To that end, Keller has grown the past few seasons, grown from the kid he was when he entered the League at 18, to gain the confidence and sense of self he has now, to find his place in the dressing room, his place on the ice, his place in the game of hockey.

“I think last year was the first time I saw him be comfortable, like, I am the leader,” his father, Bryan Keller said. “Like before, the year before and beyond that he didn’t feel like it was his (team). … I don’t think he felt comfortable, like I’m that guy, I’m 23 years old.

“But this last year, I think working through that adversity, the injury, matured him a lot. It made him tougher. He got into last year and I just sensed his presence on the bench, in interviews. Like he was comfortable. Without saying it, I’m the leader of this team.”

The growth is there. The development is there. The understanding of who he is and what it takes, where he’s been and where he’s going, is there.

“He’s way more mature than he was,” Tourigny said. “He’s a much better leader. He’s a much more complete player on both sides of the puck and he’s hungry, he’s always hungry. He has a desire to be dominant. He said, ‘OK, now it’s the beginning, now I want to get better.’ That’s what you want from your leader. He wants more, he’s hungry, so it’s exciting.”

Tkachuk, like many others, believes 100 points is within Keller’s grasp.
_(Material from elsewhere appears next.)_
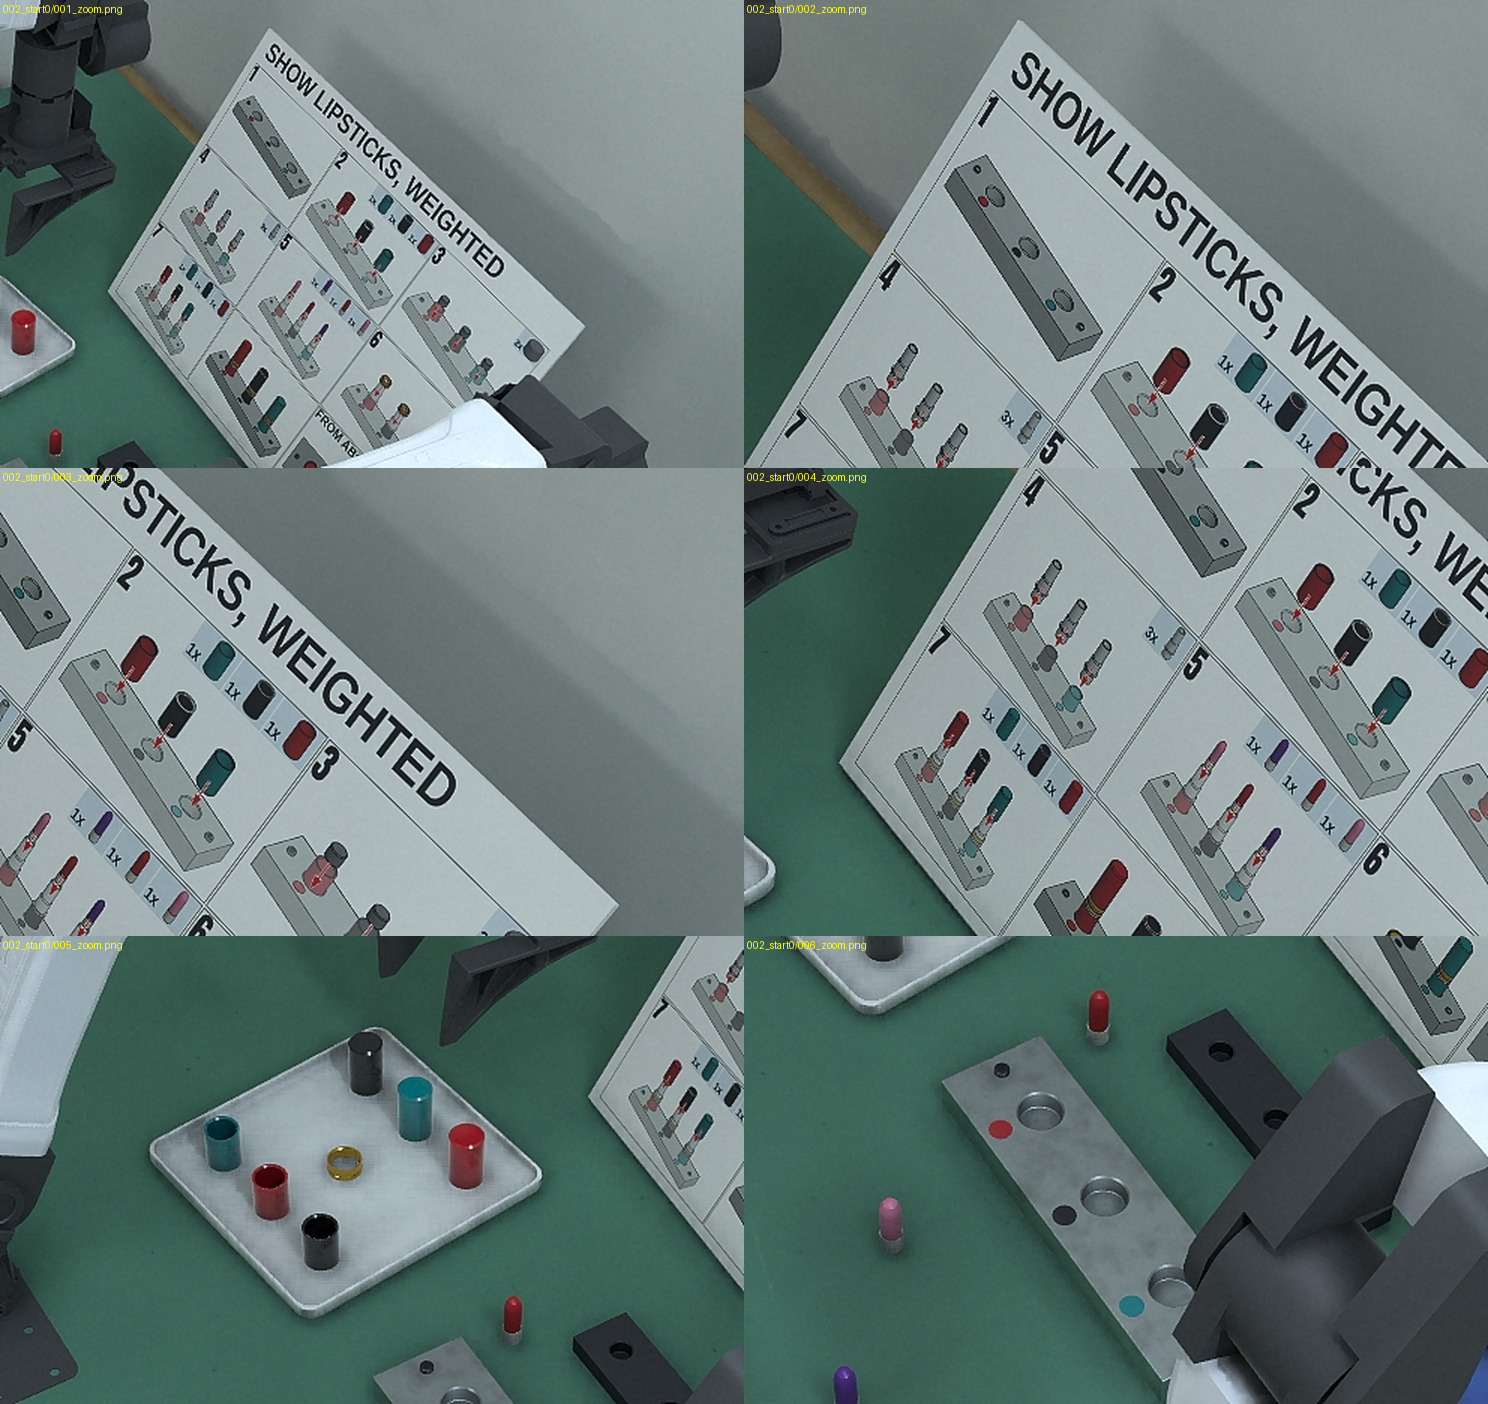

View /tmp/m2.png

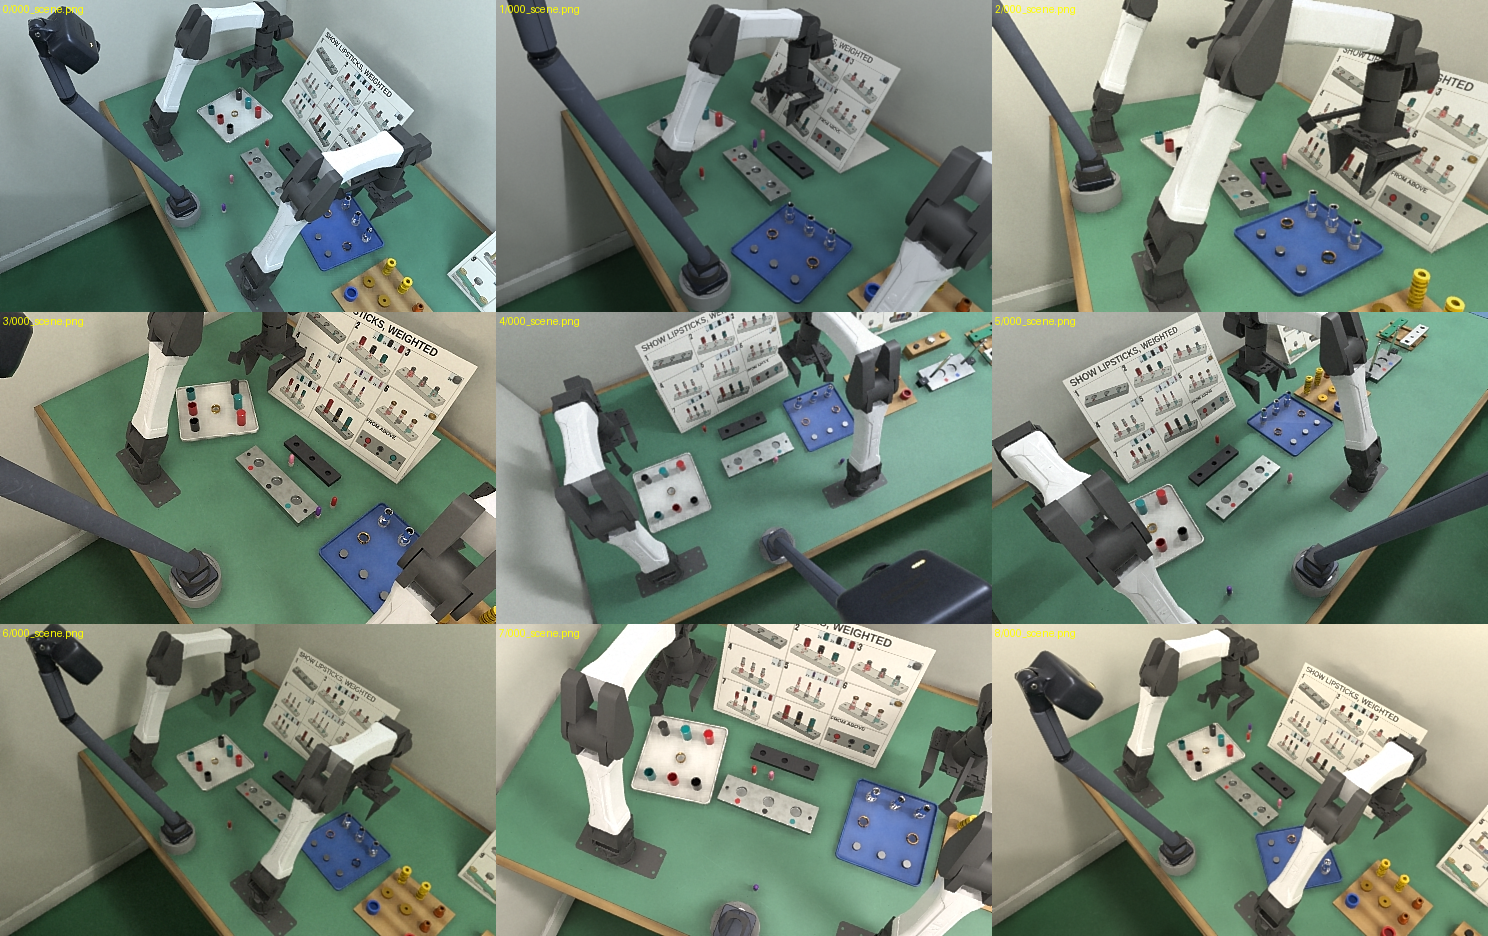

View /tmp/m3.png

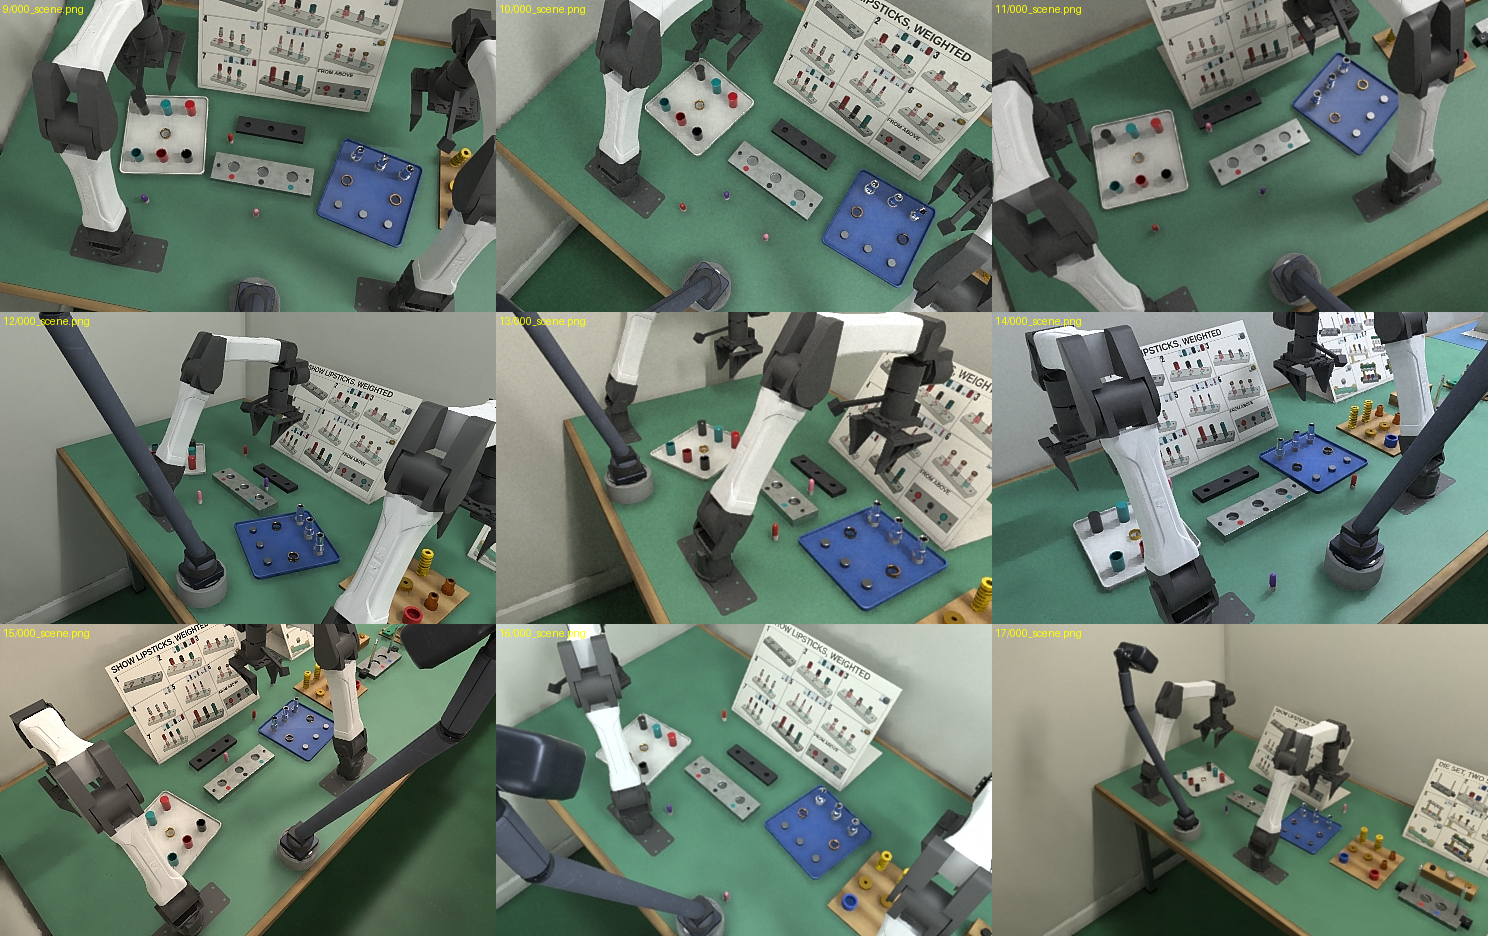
With better talent around him, whether that’s the newly signed veterans that the Coyotes brought in this offseason or the newly signed rookies starting to crop up on the roster, it will only increase the chances that Keller can prove himself -- and everyone else -- right.

“Just being around him, Kells is a competitor,” Armstrong said. “The greatest thing that people don’t know about him is that this guy lives and breathes hockey. He’s on the ice all summer working on a shot. He’s doing all the little things.

“He’s one of our best players and he might be the best Coyote ever, in the end.” staff writer Tracey Myers and independent correspondent Alan Robinson contributed to this report.